Je ne vais pas m'étendre sur ce roman plus que de raison, je suis passée à côté. Une histoire polyphonique où s'entremêle le destin de trois femmes : Kamar migrante qui fuit la Syrie, Acia fraîchement sans emploi et Nebbe à son fourneau.
L'histoire certainement a de quoi séduire mais je suis restée hermétique tant au fond qu'à la forme que j'ai trouvée anormalement mielleuse et poétique malgré la gravité des thèmes abordés. Je ne suis pas parvenue à m'attacher à aucun des personnages. Ce fut pour moi, trop enrobé, trop rempli de phrases un peu bateau (bateau pour moi, sûrement magnifiques pour d'autres).

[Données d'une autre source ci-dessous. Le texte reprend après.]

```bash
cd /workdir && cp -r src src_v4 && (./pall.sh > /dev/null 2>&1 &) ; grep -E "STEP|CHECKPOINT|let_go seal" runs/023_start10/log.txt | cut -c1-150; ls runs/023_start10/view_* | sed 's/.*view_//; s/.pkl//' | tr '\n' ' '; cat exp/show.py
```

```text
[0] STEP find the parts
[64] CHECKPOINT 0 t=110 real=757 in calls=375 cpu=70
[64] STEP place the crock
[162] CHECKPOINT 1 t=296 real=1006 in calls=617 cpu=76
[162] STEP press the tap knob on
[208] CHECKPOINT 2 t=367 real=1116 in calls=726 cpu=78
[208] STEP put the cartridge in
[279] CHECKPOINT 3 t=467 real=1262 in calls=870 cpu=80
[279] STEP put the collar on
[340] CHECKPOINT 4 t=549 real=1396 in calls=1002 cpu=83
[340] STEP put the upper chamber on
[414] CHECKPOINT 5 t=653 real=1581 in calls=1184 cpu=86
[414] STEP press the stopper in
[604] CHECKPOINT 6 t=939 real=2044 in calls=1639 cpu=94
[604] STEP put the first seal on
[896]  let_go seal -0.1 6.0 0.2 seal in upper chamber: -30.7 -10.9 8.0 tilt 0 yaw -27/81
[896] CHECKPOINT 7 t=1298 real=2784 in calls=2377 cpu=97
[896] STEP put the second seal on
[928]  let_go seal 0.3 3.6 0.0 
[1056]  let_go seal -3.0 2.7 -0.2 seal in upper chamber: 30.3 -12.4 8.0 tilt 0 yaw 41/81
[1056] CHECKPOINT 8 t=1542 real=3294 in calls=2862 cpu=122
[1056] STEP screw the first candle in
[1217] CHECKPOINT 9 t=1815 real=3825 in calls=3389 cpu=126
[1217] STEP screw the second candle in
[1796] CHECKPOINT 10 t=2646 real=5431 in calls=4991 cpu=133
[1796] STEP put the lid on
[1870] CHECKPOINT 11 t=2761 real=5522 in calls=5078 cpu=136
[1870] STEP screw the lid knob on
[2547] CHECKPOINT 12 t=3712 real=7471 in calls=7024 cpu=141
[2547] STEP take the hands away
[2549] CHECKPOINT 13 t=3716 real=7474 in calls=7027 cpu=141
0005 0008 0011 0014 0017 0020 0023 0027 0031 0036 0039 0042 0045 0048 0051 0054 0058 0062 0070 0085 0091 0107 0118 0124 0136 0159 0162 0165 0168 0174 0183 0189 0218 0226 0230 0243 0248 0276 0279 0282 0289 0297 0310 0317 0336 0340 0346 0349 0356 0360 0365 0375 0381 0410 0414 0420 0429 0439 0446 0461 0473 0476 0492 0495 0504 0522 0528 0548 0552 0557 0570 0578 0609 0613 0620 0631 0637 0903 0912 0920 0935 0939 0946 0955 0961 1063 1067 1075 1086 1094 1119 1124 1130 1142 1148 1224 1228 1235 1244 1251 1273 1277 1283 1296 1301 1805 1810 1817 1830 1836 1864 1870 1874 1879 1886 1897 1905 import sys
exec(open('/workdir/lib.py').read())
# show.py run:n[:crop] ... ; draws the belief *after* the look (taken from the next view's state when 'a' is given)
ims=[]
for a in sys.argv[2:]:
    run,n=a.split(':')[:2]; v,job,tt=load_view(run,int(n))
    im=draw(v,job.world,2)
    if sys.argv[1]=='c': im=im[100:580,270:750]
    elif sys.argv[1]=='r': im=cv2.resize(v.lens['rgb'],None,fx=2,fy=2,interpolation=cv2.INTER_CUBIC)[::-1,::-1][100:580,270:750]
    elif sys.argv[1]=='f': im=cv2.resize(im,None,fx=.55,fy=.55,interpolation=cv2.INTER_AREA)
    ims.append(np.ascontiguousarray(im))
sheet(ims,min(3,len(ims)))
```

« Les petites joies ne font pas de bruit, elles ne s'annoncent pas à grand fracas de cuivres comme les réussite éclatantes, mais elles sont là, blotties dans les interstices, entre deux échecs, une rupture et un licenciement, une humiliation et une gifle, au revers de la vie, en quelque sorte. Si discrètes qu'il faut les débusquer, les prendre contre soi, les protéger du vent. Si fugaces qu'elles nous laissent dans la mémoire qu'une ombre de douceur. Mais c'est avec ces douceurs-là qu'on réussit à survivre. »
Que ce passage vous inspire ou vous séduise. Certains rendez-vous littéraires se ratent, il ne faut pas se formaliser ni se fier à un avis mitigé. Car tout est question de sensibilité, de timing, d'humeur.
Merci à Babelio et aux éditions La belle étoile de m'avoir adressé ce livre dans le cadre d'une masse critique privilégiée.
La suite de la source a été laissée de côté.